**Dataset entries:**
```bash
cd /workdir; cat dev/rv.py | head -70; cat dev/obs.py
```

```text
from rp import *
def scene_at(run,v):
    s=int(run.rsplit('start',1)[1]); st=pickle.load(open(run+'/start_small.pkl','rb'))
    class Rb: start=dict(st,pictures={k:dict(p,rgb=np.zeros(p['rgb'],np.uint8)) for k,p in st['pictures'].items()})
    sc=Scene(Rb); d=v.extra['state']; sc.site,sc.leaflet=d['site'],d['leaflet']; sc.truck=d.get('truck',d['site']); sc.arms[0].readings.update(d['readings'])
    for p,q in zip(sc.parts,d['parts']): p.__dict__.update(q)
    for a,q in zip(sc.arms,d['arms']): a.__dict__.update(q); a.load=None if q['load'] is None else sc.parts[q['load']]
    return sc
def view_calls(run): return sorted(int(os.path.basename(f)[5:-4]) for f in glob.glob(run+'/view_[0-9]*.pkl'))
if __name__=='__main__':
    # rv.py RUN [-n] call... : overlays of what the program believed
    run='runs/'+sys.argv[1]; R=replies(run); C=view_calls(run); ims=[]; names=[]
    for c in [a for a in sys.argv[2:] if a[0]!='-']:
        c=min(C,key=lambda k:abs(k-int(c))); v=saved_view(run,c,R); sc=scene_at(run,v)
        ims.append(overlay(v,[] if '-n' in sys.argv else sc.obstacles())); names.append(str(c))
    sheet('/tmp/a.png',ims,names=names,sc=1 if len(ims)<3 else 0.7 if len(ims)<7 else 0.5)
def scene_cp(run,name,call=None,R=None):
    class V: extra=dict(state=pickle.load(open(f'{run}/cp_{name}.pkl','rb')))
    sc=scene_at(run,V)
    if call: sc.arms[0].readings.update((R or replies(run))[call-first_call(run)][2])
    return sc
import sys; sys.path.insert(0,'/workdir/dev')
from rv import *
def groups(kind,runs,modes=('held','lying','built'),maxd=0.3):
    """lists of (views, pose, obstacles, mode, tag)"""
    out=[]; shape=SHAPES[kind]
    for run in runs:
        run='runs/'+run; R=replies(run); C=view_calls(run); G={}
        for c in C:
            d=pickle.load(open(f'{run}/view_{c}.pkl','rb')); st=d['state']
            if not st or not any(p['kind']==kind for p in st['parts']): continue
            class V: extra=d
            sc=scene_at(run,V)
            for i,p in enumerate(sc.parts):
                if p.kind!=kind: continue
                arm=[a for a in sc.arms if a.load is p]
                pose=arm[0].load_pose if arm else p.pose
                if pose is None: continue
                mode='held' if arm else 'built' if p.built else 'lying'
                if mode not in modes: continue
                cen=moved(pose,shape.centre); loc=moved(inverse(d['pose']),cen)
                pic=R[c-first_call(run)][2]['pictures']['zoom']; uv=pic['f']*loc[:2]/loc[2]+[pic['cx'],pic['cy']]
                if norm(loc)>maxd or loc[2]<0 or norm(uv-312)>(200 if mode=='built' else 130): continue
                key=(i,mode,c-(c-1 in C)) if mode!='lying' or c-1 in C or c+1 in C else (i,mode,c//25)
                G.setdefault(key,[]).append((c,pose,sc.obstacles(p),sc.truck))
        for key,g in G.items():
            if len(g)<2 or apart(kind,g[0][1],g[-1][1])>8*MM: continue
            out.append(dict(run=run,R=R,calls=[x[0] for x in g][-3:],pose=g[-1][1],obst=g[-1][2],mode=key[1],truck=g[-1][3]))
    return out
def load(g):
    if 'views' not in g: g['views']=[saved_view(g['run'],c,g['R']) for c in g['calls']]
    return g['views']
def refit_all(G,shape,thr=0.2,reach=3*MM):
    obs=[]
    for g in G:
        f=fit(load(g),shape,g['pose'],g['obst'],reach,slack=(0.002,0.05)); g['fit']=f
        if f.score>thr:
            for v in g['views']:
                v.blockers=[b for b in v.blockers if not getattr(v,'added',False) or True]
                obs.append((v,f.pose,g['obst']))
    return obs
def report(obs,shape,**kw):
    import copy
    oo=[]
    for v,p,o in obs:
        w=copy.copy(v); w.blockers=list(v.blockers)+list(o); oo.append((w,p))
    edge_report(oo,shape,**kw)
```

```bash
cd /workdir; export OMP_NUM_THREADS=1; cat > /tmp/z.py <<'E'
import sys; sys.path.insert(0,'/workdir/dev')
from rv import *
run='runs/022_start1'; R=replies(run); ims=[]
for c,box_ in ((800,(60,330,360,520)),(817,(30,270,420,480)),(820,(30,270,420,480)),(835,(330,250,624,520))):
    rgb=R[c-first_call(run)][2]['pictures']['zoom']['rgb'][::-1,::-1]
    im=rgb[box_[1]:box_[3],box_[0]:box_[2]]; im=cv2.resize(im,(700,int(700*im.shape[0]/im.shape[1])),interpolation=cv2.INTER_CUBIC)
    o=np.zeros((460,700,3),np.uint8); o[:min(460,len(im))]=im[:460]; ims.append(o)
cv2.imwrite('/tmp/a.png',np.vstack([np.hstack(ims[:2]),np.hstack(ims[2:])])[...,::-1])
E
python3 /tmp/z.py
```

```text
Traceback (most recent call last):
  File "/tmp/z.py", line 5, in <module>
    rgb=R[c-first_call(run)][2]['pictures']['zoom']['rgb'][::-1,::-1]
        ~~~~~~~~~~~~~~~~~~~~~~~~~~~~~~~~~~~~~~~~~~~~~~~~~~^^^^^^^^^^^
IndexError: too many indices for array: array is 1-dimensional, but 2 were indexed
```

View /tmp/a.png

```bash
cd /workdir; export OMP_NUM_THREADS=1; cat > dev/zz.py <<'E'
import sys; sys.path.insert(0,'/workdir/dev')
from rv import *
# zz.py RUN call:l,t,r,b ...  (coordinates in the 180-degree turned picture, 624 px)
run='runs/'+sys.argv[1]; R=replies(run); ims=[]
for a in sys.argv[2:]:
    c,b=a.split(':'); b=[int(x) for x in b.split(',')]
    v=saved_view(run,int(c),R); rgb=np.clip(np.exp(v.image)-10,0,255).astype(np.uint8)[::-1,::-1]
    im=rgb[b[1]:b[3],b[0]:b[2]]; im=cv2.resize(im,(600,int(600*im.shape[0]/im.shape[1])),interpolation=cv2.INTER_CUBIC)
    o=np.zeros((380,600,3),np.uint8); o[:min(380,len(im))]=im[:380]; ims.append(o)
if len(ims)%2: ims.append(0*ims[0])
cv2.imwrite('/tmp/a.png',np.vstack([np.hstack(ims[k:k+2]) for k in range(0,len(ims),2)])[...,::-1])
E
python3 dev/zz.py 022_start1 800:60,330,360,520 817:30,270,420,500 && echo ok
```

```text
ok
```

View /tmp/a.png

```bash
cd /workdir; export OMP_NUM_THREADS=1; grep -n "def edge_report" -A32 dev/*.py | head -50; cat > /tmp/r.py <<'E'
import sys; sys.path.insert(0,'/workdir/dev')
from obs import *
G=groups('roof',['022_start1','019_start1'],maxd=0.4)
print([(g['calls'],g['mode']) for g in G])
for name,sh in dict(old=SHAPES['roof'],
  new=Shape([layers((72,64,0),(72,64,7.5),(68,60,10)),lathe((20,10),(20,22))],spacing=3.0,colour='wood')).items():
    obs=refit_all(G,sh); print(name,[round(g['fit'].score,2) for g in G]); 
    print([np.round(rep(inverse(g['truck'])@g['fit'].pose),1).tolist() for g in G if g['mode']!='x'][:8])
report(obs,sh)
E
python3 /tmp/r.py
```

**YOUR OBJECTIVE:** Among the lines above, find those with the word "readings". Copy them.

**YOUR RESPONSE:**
    sc=Scene(Rb); d=v.extra['state']; sc.site,sc.leaflet=d['site'],d['leaflet']; sc.truck=d.get('truck',d['site']); sc.arms[0].readings.update(d['readings'])
    if call: sc.arms[0].readings.update((R or replies(run))[call-first_call(run)][2])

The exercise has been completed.